Floris sourit. « Je vous trouve fort désarmant, monsieur, murmura-t-elle. Est-ce délibéré ? » Il se demanda un instant si elle cherchait à flirter avec lui ; mais elle se raidit et se lança dans un discours factuel, avec un ton un peu professoral.
« Comme vous le savez sans doute, les Annales et les Histoires n’ont pas été transmises dans leur intégralité aux époques qui ont suivi celle de leur rédaction. La plus ancienne copie des Histoires ne contenait que les quatre premiers livres et une partie du cinquième, sur un total de douze. Le livre V s’interrompt d’ailleurs sur le récit de l’incident qui nous intéresse. Naturellement, une fois découvert le voyage dans le temps, une expédition se rendra à l’époque idoine pour récupérer les sections perdues. Celles-ci sont très demandées. S’il n’est pas le plus fiable des chroniqueurs, Tacite est un excellent styliste doublé d’un moraliste… et c’est la seule source d’information écrite pour certains épisodes de son temps. »

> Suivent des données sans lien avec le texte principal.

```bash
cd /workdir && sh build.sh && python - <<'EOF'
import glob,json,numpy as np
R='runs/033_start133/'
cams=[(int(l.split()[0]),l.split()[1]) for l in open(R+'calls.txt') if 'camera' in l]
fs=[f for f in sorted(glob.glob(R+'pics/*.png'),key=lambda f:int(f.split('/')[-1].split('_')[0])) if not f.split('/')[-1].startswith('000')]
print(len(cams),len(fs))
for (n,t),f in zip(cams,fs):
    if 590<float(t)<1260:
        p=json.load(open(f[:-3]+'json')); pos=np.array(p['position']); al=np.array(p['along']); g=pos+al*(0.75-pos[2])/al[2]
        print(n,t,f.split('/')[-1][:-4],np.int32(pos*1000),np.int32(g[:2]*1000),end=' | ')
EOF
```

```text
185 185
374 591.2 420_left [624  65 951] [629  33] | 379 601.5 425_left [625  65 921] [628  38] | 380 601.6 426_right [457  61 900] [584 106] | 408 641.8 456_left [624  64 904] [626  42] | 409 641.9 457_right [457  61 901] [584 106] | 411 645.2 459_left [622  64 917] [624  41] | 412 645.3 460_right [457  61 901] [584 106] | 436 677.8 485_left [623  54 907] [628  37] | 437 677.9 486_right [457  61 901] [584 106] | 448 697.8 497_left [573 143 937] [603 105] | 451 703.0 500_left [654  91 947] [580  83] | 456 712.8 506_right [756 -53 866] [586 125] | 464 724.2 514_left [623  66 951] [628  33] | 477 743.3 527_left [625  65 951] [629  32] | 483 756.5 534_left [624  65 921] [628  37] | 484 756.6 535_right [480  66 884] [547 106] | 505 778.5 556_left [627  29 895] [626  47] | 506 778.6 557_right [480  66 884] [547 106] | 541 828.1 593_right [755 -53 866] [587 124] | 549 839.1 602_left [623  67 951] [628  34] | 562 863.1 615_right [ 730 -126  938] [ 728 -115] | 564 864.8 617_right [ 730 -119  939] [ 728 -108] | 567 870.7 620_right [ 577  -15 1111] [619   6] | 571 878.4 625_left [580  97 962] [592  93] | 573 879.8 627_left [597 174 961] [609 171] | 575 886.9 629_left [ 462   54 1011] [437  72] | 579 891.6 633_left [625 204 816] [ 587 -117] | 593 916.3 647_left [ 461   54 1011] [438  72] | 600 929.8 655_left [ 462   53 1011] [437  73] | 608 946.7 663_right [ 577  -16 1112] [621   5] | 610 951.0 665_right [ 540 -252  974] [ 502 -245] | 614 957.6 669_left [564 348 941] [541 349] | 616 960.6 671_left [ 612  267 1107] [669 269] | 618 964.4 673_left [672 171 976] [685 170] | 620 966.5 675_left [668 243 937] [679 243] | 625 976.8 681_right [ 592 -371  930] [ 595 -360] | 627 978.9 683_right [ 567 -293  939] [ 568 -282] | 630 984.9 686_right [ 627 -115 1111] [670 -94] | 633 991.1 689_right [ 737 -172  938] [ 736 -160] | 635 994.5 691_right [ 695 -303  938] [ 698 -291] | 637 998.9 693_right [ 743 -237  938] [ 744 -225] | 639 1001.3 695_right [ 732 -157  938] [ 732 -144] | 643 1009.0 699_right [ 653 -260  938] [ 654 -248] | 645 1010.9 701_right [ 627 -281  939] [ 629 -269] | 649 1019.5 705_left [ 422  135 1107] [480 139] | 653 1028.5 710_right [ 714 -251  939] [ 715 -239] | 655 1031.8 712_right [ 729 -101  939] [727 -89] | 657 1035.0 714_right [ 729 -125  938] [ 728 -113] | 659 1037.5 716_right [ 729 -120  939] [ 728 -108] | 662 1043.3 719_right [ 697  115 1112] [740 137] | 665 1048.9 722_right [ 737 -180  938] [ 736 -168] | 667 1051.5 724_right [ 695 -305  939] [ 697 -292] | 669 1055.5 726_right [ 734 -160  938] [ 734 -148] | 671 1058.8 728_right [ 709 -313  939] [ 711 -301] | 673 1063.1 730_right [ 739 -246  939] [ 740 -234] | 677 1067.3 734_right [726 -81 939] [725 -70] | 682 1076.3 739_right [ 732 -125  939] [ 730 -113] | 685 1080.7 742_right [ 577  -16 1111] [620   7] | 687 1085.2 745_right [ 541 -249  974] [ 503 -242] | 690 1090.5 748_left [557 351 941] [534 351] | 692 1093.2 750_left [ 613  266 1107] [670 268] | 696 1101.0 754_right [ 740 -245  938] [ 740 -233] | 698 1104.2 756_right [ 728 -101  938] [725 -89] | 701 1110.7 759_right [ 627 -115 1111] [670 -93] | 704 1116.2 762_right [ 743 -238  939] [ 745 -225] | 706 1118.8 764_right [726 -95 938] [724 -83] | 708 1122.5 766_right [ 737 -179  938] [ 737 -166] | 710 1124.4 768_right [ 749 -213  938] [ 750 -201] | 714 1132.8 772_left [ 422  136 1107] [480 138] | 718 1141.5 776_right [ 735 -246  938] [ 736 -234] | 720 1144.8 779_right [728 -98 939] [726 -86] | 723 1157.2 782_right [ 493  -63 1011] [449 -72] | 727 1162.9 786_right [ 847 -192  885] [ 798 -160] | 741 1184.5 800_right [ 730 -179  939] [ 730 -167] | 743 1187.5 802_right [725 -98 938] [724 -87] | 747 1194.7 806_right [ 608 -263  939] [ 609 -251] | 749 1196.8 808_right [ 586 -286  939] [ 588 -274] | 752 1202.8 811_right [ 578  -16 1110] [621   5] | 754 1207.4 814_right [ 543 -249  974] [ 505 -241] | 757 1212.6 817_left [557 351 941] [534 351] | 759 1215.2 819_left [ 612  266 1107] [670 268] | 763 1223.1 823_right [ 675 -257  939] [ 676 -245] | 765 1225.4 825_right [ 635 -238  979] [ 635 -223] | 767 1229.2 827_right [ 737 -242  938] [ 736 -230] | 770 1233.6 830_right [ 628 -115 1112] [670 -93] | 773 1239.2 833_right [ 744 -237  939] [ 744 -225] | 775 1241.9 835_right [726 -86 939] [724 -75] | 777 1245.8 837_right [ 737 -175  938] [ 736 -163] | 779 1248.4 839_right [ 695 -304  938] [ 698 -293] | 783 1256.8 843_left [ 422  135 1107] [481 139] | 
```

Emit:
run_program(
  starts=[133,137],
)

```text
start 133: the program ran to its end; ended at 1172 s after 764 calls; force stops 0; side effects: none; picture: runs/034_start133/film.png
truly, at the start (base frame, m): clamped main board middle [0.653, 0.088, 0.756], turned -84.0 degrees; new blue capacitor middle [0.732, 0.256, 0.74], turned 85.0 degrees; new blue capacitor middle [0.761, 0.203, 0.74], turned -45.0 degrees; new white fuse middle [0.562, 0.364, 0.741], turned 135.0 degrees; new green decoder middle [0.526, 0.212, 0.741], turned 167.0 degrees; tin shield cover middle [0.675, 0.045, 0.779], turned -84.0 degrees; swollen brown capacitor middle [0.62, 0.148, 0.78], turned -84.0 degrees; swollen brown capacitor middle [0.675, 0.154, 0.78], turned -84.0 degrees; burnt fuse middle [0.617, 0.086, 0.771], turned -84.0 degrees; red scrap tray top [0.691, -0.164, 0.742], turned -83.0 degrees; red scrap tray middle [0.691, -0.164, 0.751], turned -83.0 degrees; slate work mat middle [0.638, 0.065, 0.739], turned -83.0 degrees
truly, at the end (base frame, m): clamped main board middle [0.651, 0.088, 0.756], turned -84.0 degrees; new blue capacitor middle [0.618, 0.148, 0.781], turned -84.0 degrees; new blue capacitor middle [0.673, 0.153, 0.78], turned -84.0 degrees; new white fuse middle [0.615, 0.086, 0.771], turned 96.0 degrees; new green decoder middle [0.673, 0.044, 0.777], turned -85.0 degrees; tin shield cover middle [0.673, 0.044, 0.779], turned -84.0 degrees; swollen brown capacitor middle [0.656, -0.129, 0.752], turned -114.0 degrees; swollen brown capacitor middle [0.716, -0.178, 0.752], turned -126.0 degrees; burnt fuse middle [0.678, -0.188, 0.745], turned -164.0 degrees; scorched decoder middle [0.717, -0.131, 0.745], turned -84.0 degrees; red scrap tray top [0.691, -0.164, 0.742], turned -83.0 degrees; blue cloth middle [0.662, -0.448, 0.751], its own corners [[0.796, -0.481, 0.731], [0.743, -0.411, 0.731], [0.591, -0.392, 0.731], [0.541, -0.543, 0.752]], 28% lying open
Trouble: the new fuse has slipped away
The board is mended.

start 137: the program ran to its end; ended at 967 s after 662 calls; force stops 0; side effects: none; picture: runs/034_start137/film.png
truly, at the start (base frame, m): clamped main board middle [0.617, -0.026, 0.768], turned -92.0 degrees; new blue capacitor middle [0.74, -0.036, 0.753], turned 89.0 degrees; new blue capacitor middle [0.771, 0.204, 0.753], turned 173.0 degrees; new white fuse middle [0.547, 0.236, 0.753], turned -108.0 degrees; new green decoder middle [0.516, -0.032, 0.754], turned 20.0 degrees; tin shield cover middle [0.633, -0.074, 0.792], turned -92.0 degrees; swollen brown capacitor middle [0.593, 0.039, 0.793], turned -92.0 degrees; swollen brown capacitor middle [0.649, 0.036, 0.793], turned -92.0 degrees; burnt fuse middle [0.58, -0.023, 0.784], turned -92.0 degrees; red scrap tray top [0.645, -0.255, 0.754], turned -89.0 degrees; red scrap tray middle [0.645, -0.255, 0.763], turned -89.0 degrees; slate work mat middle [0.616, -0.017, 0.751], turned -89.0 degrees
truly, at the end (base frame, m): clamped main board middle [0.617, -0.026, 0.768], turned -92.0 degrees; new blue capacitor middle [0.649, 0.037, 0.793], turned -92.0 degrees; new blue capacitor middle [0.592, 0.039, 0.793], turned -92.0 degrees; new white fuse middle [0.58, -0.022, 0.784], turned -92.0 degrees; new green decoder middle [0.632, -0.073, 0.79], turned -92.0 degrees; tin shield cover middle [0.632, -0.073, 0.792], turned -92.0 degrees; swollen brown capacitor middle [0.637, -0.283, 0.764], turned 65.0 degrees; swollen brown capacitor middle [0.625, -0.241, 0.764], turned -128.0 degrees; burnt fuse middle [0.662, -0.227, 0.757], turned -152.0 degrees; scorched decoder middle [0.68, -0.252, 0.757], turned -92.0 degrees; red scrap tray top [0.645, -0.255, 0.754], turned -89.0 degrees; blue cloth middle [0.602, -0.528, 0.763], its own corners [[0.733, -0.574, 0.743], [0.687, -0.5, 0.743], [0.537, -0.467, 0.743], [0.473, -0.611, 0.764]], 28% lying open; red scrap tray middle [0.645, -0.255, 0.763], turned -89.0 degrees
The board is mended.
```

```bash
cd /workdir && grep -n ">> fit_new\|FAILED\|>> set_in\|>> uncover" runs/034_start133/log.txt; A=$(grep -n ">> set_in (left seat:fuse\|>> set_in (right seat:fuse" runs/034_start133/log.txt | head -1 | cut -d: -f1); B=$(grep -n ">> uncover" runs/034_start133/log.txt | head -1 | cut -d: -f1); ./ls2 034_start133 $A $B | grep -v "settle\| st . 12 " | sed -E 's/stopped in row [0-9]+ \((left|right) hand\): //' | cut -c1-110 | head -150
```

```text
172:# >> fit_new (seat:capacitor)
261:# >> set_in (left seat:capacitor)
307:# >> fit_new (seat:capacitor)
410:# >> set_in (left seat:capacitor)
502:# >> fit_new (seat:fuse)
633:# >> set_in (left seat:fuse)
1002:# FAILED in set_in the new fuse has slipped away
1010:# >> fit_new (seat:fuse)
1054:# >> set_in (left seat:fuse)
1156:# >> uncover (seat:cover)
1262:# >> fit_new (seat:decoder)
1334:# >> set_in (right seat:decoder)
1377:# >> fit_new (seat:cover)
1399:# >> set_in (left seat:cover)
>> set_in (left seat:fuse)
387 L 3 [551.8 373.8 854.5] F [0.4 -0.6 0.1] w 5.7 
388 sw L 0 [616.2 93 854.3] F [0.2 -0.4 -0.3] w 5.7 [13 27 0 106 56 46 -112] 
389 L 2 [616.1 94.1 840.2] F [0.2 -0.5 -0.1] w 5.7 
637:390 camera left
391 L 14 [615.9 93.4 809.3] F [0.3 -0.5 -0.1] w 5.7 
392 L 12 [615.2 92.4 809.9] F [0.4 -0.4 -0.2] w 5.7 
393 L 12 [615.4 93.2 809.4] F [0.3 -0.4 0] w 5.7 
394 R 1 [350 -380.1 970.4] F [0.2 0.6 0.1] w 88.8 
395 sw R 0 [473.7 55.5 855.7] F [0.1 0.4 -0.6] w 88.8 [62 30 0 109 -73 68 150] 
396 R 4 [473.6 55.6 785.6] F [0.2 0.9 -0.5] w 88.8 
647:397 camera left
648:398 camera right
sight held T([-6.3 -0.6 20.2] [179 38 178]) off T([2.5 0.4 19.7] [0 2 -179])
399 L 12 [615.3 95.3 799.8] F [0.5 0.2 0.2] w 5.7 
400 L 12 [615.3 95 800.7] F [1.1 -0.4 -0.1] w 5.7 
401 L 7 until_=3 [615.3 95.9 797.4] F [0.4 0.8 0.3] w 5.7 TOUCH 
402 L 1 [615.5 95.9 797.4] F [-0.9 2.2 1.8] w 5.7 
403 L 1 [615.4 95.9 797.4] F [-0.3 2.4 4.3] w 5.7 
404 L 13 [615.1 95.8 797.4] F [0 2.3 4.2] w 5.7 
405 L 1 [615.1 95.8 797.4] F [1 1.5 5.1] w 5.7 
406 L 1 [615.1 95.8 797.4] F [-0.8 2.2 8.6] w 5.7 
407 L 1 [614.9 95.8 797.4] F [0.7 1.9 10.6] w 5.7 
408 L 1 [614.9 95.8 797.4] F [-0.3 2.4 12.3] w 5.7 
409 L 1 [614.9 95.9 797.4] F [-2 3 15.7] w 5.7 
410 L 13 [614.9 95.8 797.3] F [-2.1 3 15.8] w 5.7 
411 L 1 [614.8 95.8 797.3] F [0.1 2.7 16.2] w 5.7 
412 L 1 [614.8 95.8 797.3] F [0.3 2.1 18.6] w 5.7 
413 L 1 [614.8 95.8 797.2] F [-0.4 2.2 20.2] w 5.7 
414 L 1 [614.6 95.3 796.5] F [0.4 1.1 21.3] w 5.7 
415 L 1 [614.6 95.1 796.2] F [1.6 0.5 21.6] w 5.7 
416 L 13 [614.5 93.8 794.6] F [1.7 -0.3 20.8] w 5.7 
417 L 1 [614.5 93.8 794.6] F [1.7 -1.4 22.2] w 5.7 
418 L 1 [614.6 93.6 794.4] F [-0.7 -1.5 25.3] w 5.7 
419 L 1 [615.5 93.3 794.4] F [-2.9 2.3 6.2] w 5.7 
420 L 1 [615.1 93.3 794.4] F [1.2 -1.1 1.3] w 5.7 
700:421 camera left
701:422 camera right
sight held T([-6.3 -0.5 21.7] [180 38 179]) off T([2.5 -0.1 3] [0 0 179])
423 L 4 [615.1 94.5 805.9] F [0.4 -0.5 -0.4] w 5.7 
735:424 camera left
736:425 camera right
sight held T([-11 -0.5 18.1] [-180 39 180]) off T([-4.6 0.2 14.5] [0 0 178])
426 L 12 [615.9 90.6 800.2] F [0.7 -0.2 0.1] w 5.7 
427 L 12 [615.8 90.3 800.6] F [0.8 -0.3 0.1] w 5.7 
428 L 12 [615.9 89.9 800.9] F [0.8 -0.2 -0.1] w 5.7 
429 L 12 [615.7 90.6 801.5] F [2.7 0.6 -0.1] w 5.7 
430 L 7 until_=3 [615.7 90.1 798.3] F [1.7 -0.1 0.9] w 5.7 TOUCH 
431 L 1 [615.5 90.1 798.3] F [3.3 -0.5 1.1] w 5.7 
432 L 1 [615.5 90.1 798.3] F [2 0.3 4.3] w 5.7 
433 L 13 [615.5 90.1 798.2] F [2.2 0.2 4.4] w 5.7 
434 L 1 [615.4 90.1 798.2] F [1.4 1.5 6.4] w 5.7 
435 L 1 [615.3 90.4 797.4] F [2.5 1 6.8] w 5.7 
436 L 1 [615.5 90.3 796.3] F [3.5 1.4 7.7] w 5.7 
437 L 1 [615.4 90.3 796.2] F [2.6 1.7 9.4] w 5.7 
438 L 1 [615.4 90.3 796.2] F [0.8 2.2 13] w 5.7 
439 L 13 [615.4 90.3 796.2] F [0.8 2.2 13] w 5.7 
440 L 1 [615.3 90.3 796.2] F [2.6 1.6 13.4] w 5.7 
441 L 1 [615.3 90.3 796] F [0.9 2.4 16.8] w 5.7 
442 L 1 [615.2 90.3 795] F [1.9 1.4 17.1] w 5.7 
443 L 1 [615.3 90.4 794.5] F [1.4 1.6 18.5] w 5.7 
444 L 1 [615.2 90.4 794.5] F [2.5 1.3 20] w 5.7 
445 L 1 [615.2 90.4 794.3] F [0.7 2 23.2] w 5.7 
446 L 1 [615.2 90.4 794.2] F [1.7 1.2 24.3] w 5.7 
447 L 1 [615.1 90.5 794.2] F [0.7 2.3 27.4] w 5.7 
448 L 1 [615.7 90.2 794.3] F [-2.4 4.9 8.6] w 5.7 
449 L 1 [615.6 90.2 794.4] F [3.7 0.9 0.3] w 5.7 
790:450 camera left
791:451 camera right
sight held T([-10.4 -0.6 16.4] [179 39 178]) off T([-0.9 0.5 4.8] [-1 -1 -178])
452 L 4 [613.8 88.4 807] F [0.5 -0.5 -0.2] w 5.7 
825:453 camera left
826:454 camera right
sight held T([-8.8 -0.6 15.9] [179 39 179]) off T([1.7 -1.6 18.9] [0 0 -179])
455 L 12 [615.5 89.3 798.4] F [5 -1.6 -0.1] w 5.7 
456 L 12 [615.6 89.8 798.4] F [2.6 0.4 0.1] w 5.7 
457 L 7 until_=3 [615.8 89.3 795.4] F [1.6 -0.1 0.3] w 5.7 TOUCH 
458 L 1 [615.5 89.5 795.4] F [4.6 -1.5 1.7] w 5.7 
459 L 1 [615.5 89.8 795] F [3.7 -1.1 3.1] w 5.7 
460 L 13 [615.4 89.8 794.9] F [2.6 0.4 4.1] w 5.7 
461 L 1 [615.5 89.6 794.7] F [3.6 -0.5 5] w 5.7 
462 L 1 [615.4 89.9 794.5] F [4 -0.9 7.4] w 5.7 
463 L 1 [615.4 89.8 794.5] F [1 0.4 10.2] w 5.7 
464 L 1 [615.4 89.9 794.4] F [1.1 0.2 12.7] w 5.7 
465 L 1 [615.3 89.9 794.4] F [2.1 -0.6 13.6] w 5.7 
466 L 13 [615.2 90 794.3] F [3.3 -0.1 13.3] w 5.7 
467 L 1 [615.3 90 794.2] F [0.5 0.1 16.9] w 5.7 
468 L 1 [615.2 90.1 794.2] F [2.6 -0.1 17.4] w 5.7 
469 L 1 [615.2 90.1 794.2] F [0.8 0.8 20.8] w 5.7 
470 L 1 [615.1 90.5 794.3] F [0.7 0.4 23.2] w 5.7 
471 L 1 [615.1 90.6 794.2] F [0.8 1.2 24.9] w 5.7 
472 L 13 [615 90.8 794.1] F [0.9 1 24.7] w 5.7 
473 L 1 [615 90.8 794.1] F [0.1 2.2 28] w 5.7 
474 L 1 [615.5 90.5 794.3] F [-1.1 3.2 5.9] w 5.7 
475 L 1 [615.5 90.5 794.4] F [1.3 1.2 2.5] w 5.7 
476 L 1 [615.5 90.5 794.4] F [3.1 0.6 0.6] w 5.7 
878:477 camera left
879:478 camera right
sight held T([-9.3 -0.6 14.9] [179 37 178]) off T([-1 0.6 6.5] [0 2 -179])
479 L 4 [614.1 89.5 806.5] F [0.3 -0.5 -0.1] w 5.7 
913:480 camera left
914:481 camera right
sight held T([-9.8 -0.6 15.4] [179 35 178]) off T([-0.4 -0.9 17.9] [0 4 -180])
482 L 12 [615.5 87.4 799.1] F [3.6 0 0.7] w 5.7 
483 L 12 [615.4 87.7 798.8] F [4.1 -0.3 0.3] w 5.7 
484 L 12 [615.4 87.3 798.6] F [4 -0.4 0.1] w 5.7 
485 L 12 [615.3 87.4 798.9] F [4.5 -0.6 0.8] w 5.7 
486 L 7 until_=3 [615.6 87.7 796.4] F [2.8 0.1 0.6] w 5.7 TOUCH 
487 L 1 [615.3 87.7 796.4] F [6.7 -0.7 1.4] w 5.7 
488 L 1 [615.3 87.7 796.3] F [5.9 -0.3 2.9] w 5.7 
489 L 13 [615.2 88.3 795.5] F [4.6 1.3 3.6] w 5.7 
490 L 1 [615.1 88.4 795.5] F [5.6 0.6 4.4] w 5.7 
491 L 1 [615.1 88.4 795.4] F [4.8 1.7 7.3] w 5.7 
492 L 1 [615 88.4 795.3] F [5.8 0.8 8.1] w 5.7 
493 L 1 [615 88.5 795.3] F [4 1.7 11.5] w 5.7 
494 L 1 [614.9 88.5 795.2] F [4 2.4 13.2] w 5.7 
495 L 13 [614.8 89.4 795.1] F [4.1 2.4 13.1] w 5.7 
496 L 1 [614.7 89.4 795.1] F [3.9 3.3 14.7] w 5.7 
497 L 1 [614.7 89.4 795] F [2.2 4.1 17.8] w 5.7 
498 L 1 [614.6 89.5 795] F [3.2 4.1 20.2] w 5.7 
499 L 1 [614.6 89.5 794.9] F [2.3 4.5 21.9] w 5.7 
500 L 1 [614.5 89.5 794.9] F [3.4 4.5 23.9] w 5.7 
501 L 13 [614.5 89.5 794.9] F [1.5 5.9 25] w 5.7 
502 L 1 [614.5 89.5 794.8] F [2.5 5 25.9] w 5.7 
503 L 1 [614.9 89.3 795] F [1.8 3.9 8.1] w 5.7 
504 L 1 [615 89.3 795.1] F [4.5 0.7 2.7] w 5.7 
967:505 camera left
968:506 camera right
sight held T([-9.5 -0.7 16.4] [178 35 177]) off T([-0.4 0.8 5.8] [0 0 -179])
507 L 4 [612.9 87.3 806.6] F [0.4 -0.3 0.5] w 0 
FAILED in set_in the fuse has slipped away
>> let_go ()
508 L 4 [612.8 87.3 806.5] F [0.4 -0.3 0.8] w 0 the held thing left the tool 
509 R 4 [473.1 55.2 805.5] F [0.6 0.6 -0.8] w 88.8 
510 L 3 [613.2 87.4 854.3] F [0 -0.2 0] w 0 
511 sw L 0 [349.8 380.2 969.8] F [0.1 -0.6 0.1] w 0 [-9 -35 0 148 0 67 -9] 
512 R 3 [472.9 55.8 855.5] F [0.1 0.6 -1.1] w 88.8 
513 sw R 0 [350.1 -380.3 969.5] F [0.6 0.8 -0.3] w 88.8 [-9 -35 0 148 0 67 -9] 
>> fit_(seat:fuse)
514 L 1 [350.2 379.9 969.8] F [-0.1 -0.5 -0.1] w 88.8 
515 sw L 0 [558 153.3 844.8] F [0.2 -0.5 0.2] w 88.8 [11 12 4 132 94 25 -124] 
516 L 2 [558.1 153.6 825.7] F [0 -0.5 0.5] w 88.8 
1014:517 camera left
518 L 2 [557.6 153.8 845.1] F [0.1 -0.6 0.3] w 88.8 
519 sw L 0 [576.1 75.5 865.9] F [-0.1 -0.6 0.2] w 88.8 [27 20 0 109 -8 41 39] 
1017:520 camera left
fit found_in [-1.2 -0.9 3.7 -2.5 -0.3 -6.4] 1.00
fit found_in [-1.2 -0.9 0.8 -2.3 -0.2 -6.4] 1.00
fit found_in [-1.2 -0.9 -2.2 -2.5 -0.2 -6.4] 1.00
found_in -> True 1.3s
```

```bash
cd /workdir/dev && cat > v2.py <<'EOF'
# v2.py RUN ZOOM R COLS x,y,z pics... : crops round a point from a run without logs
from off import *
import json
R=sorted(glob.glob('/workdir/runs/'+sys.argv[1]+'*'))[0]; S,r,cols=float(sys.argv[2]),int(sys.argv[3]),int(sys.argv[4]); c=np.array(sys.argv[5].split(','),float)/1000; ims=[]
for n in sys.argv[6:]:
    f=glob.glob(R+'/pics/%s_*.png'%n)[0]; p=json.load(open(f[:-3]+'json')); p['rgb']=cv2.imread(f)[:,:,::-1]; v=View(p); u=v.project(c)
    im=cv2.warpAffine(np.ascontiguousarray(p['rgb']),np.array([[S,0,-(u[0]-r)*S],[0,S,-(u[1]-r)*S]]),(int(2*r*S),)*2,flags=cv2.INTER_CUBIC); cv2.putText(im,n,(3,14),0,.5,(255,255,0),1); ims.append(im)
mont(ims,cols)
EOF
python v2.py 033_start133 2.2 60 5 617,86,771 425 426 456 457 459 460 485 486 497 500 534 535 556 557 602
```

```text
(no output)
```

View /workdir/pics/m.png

Everard acquiesça. « Ouais. Avant de tenter de reconstituer le cours des événements, un explorateur se doit d’étudier les historiens pour avoir une idée de ce qui l’attend. » Il toussota. « Mais vous êtes mieux placée que moi pour le savoir. Excusez-moi. Ça vous dérange si je fume ma pipe ?
— Pas du tout, répondit distraitement Floris. Oui, les Histoires et la Germanie figurent parmi mes ouvrages de référence. J’ai pu constater qu’il s’était trompé sur une foule de détails, mais cela n’a rien d’étonnant. Dans l’ensemble, le récit qu’il fait de la grande rébellion et de ses conséquences est solide et bien documenté. »
Elle marqua une pause, puis déclara avec franchise : « Je ne suis pas la seule à travailler sur ce sujet, vous savez. Loin de là. Certains de mes collègues s’activent durant les époques antérieures et ultérieures à celle qui m’intéresse, dans des régions qui vont de la Russie à l’Irlande. Sans parler des agents les plus précieux de tous, ceux qui consacrent des heures à ordonner, collationner et analyser nos rapports. Mais il se trouve que je travaille dans une zone recouvrant les Pays-Bas d’aujourd’hui, ainsi que des parties de la Belgique et de l’Allemagne, et à une époque où l’influence celtique commence à s’estomper – suite à la conquête de la Gaule par les Romains – et les peuples germaniques à développer des cultures autonomes. Non que nous ayons pu apprendre grand-chose sur le sujet, notre savoir est bien pâle comparé à notre ignorance. Nous sommes trop peu nombreux. »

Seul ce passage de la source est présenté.